Le cauchemar du luthier sensible aux ondes

Le cauchemar du luthier sensible aux ondes ©
par Céline Lo Ricco Châtelain, Le Quotidien Jurassien, 13 septembre 2018

© Cet article est diffusé avec l’autorisation des Editions D+P SA, société éditrice du Quotidien Jurassien

Photo en page 1 du Quotidien Jurassien
Souffrant régulièrement de violents maux de tête et de troubles du sommeil, le luthier neuvevillois Pierre Louis a dû se résoudre à quitter sa maison et son atelier surplombant les vignes et le lac de Bienne.

S’étant découvert une hypersensibilité aux ondes, il a trouvé refuge dans une propriété située dans une combe et protégée de l’effet direct des rayons par un rocher, à deux pas du château de La Neuveville.

Auparavant très engagé dans la vie sociale de sa région, il limite aujourd’hui au maximum ses sorties et se retrouve bien malgré lui en marge de la société.

Témoignage.

Un chemin caillouteux qui s’enfonce dans la forêt. Quelques minutes de marche et voici qu’apparaît, nichée dans un creux et entourée d’une abondante végétation, une large bâtisse. Sur la droite, un chemin mène à une petite maison que surplombe un charmant pavillon. À plusieurs endroits, des affiches demandant aux visiteurs de couper le wifi de leur téléphone portable sont placardées.

Sur la table de jardin, un petit appareil blanc est posé devant Pierre Louis. Cette boîte qui n’a l’air de rien est pourtant lourde de sens pour le luthier. Capable de mesurer l’intensité des champs électromagnétiques, elle est devenue une alliée précieuse au quotidien. Un témoin, aussi, du bouleversement de la vie du Neuvevillois.

«Tout a commencé il y a une année. Cela faisait trois mois que j’avais mal à la tête jour et nuit, alors que c’était quelque chose qui ne m’arrivait que très rarement par le passé, raconte-t-il. J’avais aussi des insomnies. Je suis allé voir des médecins. On m’a fait des examens, mais on ne m’a rien trouvé.»
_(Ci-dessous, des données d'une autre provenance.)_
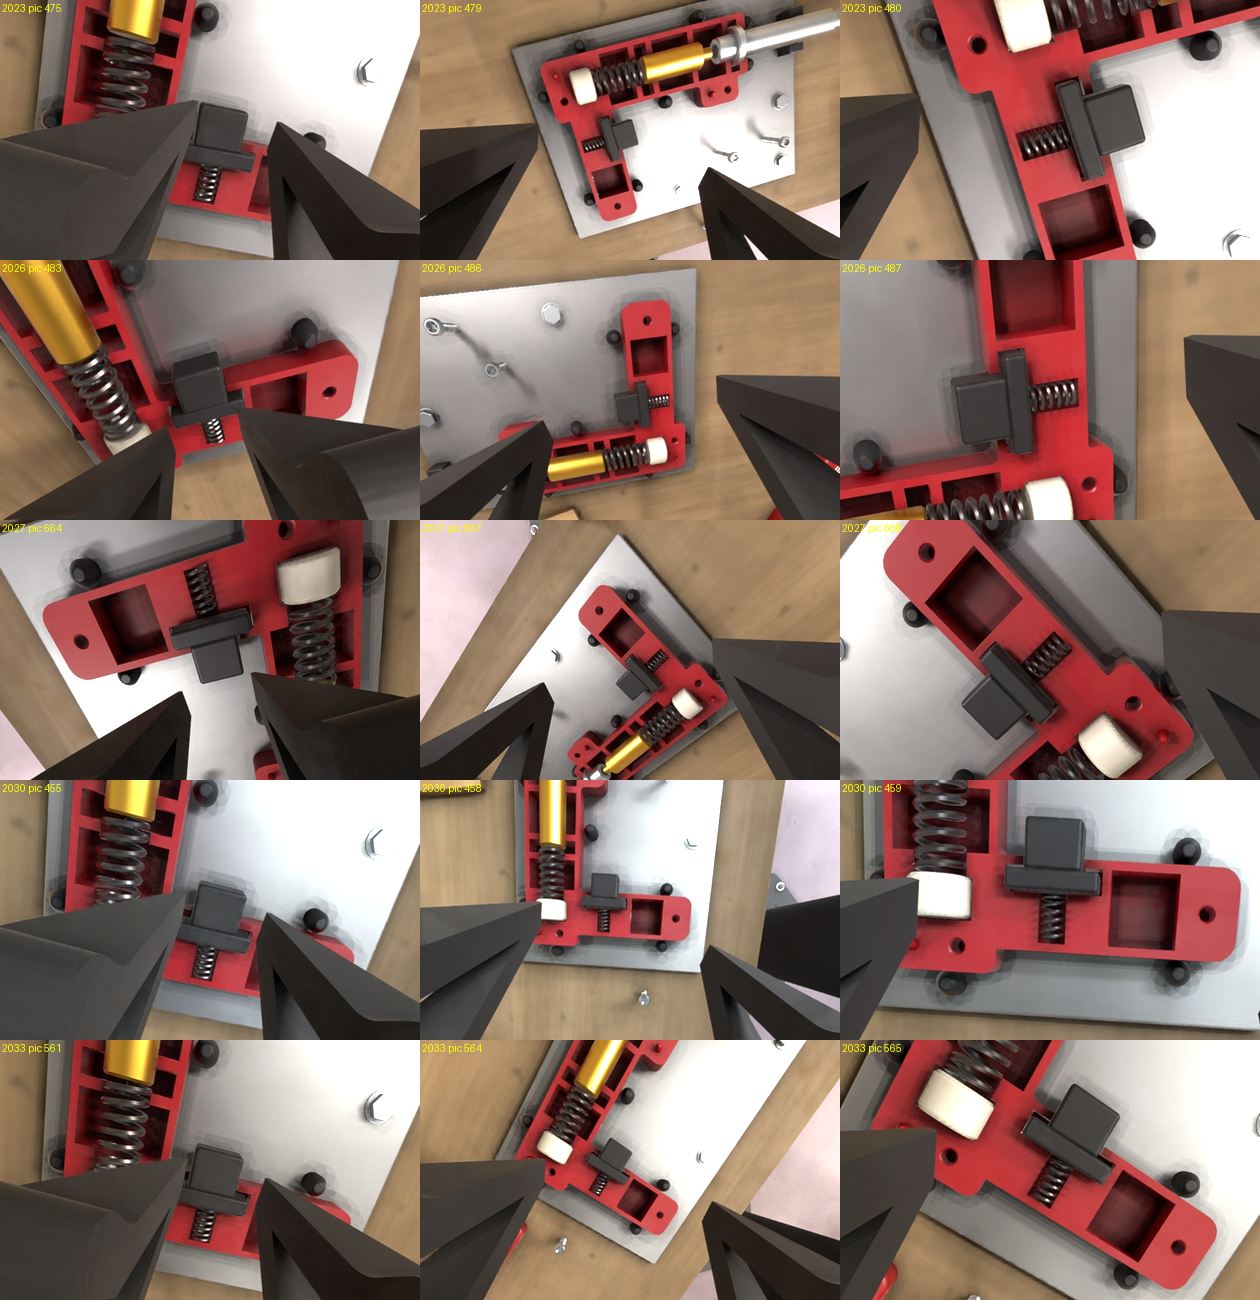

Un jour, alors qu’il se balade en forêt, il se rend compte qu’il se sent bien à certains endroits, alors qu’à d’autres, son mal de tête refait surface. «J’avais mon téléphone portable en main et j’ai constaté que ces variations d’état étaient liées à la présence ou non de réseau», narre-t-il.

Au fil des semaines, et alors que l’une de ses clientes lui raconte souffrir des mêmes symptômes, Pierre Louis commence à se douter que les champs électromagnétiques pourraient être à l’origine de ses problèmes. «Dans ma cave, j’étais bien. Dès que je revenais à l’étage, c’était la catastrophe. Je ne pouvais plus bosser dans mon atelier.»

Normes respectées

Le luthier fait alors venir un spécialiste pour voir dans quelle mesure sa maison est exposée aux rayonnements non ionisants. Verdict: les valeurs mesurées sont parfaitement conformes aux normes. Au bord de l’épuisement, Pierre Louis se résout donc à quitter sa maison pour s’installer avec son épouse dans la propriété de ses parents, où il aménage également son atelier.

Située dans un creux, derrière un gros rocher qui empêche tout rayonnement direct, cette dernière fait office de véritable refuge pour le luthier qui en est désormais persuadé: il souffre d’électrohypersensibilité. «Depuis que je vis ici, je peux à nouveau dormir et les maux de tête ont disparu. J’ai retrouvé toute mon énergie», assure-t-il.

Reste que son quotidien a fondamentalement changé. «J’évite au maximum de partir d’ici. Je viens de m’équiper d’un voile en fils d’argent pour protéger ma tête quand je dois descendre au village. Car si je reste plus de deux heures dans un endroit fortement exposé, il me faut deux jours pour m’en remettre.»

Un véritable handicap

De fait, sa vie sociale s’est réduite comme peau de chagrin. «Je suis président de l’Ensemble instrumental de La Neuveville et du club de voile, deux activités que je ne peux plus exercer», soupire-t-il. Quant à ses amis, ils se montrent compréhensifs. «Mais dans la mesure du possible, ce sont plutôt eux qui viennent chez moi.» Et ceci n’est que la pointe de l’iceberg. «Aller dans un restaurant ou au cinéma, partir en vacances à l’hôtel... c’est devenu impossible. Sans compter qu’en tant que luthier, je ne peux plus me montrer autant qu’avant dans les concerts. Mon chiffre d’affaires va sans doute s’en ressentir.»

Vivre comme avant 

Le luthier se dit conscient que dans son malheur, il reste privilégié par rapport à d’autres. «L’électrosensibilité n’est pas reconnue sur le plan médical. La seule façon d’avoir un certificat médical, c’est de consulter un psychiatre. Certains ont perdu leur travail, ont dû partir. Moi j’ai la chance d’être à mon compte, de pouvoir travailler chez moi et d’avoir pu m’installer pas trop loin.»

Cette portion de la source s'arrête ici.